Kadın gazeteciler saldırı altında

Çeviri
-
Aa
+
a
a
a

Britanya’nın köklü gazetelerinden The Guardian’ın ‘Editöryal’ yazısında kadın gazetecilere yapılan saldırılar konu oldu. 

(The Guardian'de yayımlanan bu yazıyı Umut Adan, Internazionale’nin 14-20 Mayıs tarihli 1409 numaralı sayısından Açık Radyo için Türkçeleştirdi.)

UNESCO’nun yakın zamanda açıkladığı bir rapor tüyler ürpertici. 125 ülkede yapılan araştırmada kadın gazetecilerin bugüne kadar benzeri görülmemiş bir saldırıya maruz kaldığını ortaya çıkarıyor. Rapora göre hedef, karalamak, küçük düşürmek, ürkütmek ve nihayetinde kritik ve gerçekleri yazan gazeteciliğin zeminini aşındırmak. 

Veriler gerçek anlamda şok edici. Araştırmaya katılan 901 kişinin dörtte üçü web’de düşmanca davranışlara maruz kalmış, dörtte biri ise tecavüz ve ölümle tehdit edilmiş. Bir de kadınlar bir azınlığa mensup ise oran daha da artıyor. Bildirilen vakalar arasında, kişisel bilgilerinin web üzerinden yayılması, mali durumlarına siber saldırılar, ailelerine gözdağı vermek ve taciz etmek ve de işverenlerine manipüle edilmiş fotoğraflar yollamak gibi şeyler yer alıyor.

Yapılan araştırma erkek gazetecileri dahil etmese de, 2016’da yapılan bir çalışma, Guardian’ın web sayfasına bırakılmış olan 70 milyon yorumun onda sekizinin kadın gazetecileri hedef aldığını ortaya çıkıyor.
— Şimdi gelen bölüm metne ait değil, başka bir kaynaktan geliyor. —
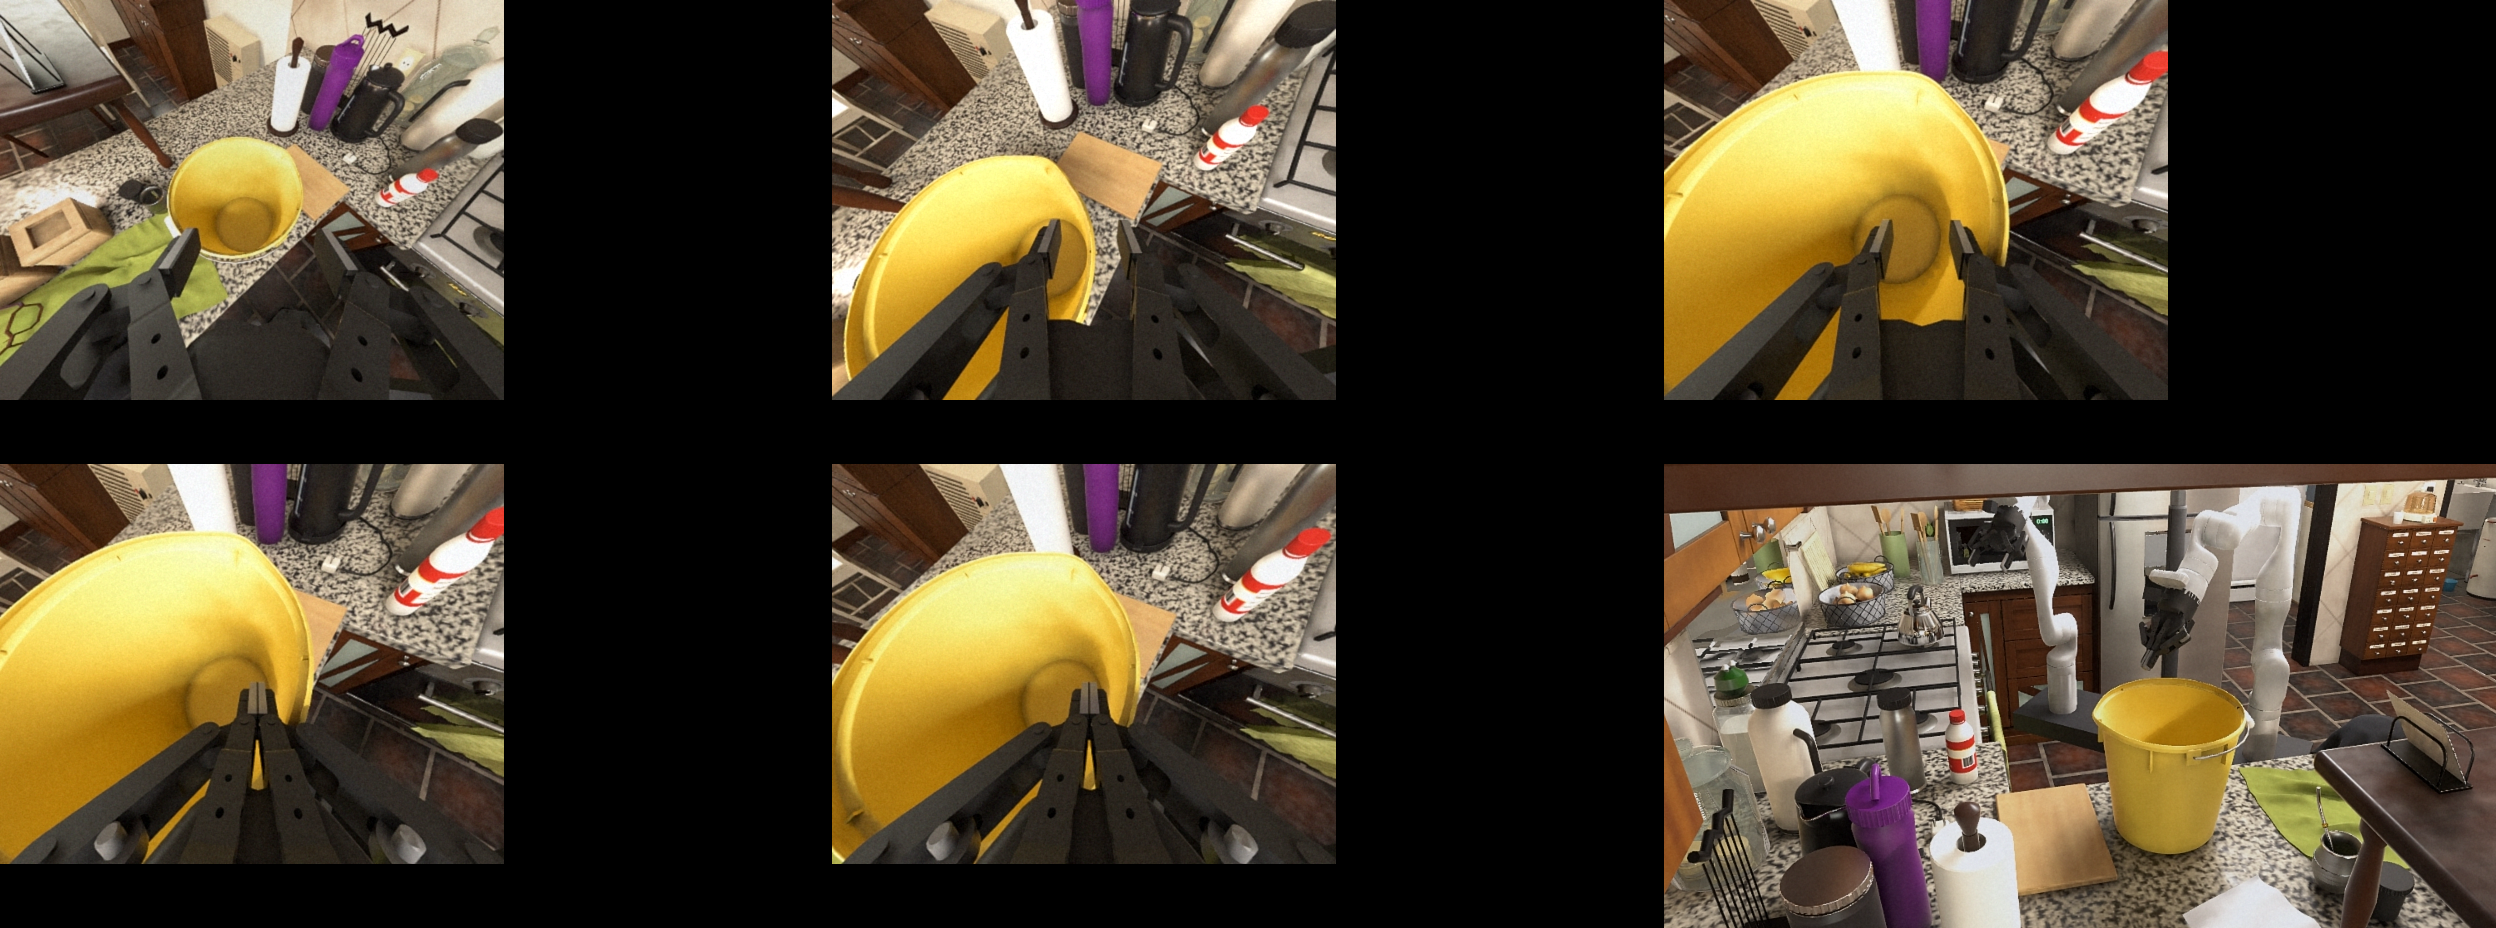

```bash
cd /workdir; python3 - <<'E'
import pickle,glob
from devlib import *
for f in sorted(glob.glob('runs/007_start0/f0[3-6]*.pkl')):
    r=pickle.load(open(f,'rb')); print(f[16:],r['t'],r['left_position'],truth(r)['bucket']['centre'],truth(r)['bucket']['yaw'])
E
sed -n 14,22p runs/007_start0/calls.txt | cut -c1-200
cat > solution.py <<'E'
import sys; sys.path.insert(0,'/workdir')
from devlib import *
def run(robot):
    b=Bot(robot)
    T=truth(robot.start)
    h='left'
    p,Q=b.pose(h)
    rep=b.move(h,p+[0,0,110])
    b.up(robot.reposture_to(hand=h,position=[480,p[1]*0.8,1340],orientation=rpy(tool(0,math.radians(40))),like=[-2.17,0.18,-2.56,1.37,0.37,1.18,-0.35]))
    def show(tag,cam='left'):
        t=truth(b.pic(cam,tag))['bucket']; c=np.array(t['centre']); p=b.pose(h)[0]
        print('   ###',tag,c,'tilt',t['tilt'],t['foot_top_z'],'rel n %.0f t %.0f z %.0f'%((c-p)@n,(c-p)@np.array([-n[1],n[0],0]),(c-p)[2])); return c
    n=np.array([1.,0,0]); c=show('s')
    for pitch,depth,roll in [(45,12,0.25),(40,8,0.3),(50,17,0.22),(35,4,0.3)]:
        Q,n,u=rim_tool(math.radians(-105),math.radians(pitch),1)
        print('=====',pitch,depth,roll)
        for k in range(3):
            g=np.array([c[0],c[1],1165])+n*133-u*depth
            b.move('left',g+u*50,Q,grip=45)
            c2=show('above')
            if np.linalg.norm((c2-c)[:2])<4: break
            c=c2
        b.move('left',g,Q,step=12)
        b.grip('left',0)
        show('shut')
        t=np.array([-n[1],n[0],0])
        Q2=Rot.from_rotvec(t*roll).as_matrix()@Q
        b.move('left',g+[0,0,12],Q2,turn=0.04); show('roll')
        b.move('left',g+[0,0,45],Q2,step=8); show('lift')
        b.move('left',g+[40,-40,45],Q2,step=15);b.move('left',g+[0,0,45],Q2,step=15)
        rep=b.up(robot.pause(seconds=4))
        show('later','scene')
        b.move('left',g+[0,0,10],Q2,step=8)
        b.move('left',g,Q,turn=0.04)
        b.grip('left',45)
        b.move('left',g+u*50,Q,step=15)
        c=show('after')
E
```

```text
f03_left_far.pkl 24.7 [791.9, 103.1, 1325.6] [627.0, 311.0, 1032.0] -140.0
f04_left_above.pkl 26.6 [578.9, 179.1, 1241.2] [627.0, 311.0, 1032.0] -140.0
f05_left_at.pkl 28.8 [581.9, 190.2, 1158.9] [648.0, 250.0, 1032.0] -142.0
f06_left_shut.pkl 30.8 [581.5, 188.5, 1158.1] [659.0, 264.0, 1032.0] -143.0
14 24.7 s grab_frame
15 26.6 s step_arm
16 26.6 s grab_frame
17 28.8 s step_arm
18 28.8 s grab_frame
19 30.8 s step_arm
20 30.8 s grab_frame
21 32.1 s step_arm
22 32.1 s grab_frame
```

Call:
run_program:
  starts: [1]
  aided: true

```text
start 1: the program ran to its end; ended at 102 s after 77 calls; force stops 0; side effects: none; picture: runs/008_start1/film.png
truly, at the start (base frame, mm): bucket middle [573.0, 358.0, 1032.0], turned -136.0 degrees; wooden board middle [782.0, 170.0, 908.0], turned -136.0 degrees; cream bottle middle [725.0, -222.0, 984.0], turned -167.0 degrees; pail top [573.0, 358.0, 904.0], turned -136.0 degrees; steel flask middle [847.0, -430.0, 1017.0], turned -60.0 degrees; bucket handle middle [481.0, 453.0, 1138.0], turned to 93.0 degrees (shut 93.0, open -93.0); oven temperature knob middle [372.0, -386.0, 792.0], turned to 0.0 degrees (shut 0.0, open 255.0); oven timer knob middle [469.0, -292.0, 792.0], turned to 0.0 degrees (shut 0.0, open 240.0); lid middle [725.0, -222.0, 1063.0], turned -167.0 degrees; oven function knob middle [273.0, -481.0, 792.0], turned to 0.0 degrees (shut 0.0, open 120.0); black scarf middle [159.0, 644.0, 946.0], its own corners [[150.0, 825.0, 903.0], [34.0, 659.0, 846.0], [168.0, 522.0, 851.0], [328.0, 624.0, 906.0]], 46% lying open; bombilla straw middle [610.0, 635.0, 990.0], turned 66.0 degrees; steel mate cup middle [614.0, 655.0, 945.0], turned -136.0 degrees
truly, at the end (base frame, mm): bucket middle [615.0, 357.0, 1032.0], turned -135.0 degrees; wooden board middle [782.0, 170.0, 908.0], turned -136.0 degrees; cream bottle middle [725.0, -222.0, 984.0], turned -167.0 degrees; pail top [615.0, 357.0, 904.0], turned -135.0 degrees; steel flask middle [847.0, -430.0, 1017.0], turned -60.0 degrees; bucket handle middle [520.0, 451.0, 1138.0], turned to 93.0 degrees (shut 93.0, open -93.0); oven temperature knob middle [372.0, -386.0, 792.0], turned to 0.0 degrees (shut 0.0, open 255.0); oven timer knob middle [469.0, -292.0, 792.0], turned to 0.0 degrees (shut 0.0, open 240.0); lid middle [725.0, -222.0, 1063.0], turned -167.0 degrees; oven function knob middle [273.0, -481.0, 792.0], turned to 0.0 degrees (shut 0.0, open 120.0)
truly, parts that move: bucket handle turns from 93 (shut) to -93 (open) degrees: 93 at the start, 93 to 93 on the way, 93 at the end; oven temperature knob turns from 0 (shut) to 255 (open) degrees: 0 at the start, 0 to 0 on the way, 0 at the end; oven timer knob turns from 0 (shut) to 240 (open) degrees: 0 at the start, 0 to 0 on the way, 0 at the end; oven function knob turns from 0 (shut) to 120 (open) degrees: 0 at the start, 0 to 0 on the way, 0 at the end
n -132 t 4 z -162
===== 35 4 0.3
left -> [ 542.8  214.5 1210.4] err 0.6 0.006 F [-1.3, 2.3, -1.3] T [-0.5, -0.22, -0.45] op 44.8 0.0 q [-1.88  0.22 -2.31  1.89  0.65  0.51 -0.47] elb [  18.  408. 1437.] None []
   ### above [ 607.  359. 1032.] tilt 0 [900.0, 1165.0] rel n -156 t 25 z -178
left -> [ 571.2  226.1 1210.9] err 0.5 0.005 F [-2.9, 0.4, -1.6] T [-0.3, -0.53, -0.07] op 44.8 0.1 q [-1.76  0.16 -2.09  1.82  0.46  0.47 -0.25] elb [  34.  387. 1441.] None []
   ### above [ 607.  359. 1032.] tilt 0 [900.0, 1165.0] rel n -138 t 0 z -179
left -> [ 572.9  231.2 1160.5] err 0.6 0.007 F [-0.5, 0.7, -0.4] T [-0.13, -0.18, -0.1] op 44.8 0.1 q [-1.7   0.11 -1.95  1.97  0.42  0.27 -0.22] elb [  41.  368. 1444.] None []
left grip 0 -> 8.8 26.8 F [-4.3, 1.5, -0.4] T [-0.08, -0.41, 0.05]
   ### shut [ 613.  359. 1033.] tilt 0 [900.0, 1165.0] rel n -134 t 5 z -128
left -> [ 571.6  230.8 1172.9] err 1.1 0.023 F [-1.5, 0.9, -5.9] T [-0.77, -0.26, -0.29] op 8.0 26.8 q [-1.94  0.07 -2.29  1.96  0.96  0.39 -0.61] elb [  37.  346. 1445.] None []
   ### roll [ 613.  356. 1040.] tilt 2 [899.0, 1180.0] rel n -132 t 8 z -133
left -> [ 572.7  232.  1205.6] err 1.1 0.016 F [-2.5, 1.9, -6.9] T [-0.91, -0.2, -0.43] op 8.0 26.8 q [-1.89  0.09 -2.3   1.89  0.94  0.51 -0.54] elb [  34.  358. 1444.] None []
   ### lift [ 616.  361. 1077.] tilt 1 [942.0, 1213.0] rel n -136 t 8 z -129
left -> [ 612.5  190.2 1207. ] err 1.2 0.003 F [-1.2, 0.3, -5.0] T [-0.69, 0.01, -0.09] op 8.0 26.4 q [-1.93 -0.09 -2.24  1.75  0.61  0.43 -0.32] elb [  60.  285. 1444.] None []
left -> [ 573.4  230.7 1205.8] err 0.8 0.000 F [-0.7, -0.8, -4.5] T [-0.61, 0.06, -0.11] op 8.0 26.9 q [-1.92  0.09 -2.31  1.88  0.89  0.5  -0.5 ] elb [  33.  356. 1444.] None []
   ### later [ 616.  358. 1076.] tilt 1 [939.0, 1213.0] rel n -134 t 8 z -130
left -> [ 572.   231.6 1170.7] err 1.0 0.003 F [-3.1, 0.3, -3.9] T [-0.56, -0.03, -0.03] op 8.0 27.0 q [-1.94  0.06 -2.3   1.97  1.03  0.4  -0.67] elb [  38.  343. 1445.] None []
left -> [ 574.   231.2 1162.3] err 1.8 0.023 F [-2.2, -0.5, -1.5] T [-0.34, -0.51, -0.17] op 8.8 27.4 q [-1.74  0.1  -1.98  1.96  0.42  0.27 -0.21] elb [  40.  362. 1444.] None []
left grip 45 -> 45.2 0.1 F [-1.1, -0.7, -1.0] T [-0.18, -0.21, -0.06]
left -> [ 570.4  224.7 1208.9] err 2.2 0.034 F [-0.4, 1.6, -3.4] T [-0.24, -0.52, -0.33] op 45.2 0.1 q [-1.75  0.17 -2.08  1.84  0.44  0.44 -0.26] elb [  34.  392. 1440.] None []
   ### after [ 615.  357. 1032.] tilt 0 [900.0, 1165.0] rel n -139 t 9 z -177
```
Bu saldırıların ne kadar organize saldırılar olduğunu görmek ise iç karartıcı. Ama en çarpıcı olan gerçek, bu tür saldırılara devletlerin en yüksek mertebeleri tarafından yalnızca müsamaha gösterilmesi değil bir de üstüne üstlük bu davranışların cesaretlendirilmesi. Buna örnek olarak Filipinler Cumhurbaşkanı Rodrigo Duterte’nin gazetecilerin yargısız infazlara karşı korumasız olmaları ile ilgili yaptığı şaka ve Donald Trump’un kişisel saldırıları gösterilebilir. Unesco’nun yaptığı röportaja cevap veren kadın gazetecilerin yüzde kırkı bu saldırıları yapanların “siyasi kişilikler” olduğunu beyan etti. Bunda sağcı medyanın çoğalmasının etkisi küçümsenemez.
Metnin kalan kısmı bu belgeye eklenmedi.